Tips for viewing Hatchling Sea Turtles

Baby Sea Turtle

The nocturnal trek of hatchling Sea Turtles is one of the most interesting and exciting spectacles in the state of Florida and if accomplished properly a stealthy beach walk between the beginning of March and the end of October may allow you to bear witness to this amazing event. Much of the information in the article can be found by visiting the websites of the Florida Fish and Wildlife Commission and Florida Power and Light who do their best to ensure the hatchlings have their best chance and survival during this fragile stage of their lives.

It takes between 50 and 65 days after the mother turtle deposits her eggs in a beachside nest that the hatchlings will emerge by breaking out of their thin eggs buried below the sand and make their struggle to the surface and then onward to the water. This is an especially perilous point in their survival because in addition to the natural predators such as Gulls and Raccoons, man has made it increasingly difficult for the newly hatched turtles to find their way to the ocean. The baby turtles emerge under cover of darkness and are naturally attracted to lights, as it is their instinct to move towards the lighter horizon of the ocean and away from the darkness of the beach and sand dunes. Their ability to get from their nest to the relative safety of the ocean is critical for their survival.

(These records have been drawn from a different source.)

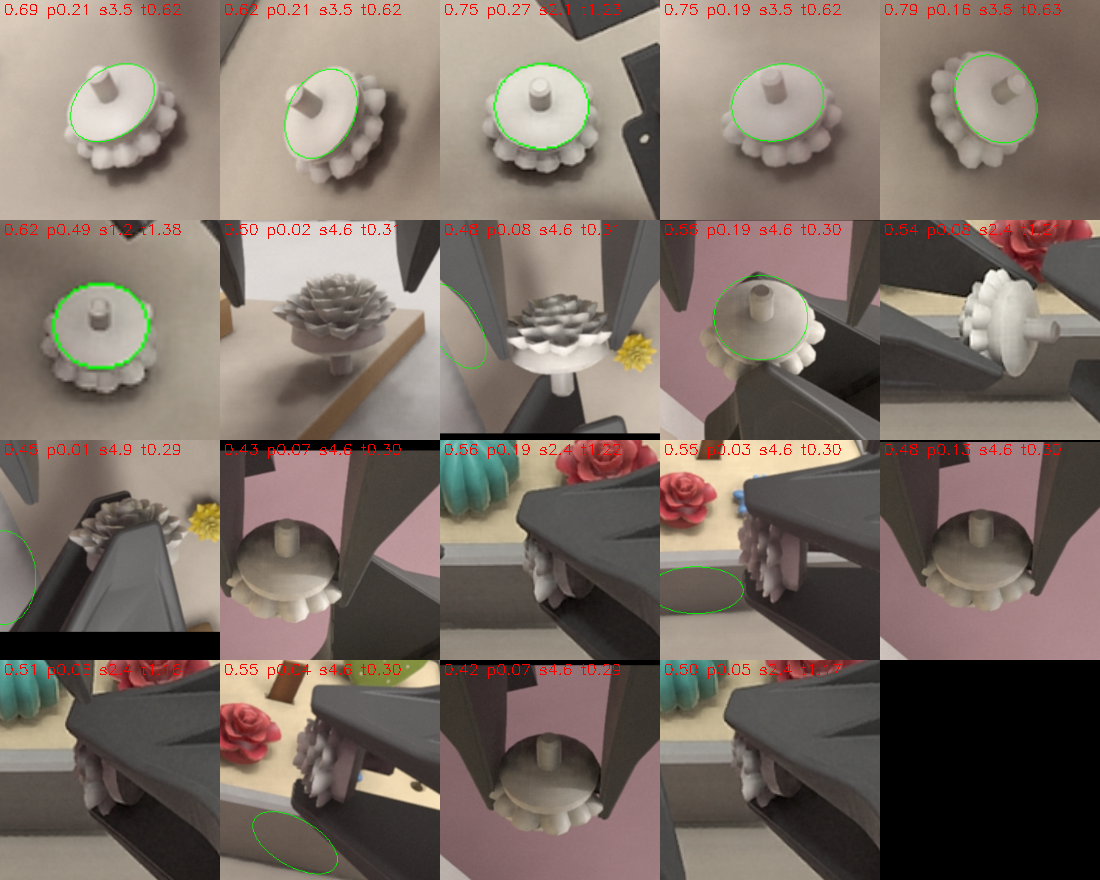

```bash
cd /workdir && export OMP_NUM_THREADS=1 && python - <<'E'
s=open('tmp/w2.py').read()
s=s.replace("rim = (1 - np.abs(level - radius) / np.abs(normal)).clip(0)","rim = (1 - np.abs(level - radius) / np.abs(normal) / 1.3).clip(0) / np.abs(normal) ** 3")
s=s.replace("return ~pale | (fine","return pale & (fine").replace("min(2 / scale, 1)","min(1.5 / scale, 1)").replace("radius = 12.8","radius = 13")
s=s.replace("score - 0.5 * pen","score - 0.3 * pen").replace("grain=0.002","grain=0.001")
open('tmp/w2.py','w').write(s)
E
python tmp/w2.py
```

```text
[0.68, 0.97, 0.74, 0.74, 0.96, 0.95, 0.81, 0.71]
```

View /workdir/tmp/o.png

Many of the beaches that have been the natural nesting grounds for Sea Turtles are not close to street lights and developments which interrupt the hatchlings dash for safety causing them to scurry towards the street lamps and lights from windows and other light sources. Those hatchlings that are deceived by the artificial lights are either gobbled up by predators or die from exhaustion and dehydration when the sun comes up. It takes very little light to confuse and mislead the baby Sea Turtles and that is why the Florida Power and Light Company along with Florida Fish and Game and other associations such as the Marine Turtle Trust Fund raise money and awareness through articles such as this to explain how people can help this particular circle of life continue successfully.

 

Rush to the Sea (usually takes place at night)

It is especially important for those residents of coastal communities to understand how their behavior affects those of the hatching Sea Turtles. Regrettably, even the lights from beach fires can mislead the turtles so it is essential that we learn how to reduce the artificial beachfront light without severely inconveniencing the public or compromising their safety. In Florida during the period between March and October if beachfront residents cannot completely turn off their porch lights or eliminate light from their windows there are actions that can be taken to keep their effect to a minimum. Dark blinds can help for windows facing the beach and some streetlights that are not essential can be turned off during this period. It does not take a lot of light or even direct light to cause problems for the hatchlings. Some people have apply dark tinting to their windows and turn off pool lights while setting their security lighting systems on motion sensor mode. Its not rocket science; any type of light, direct or indirect can affect the bay turtles march to the ocean.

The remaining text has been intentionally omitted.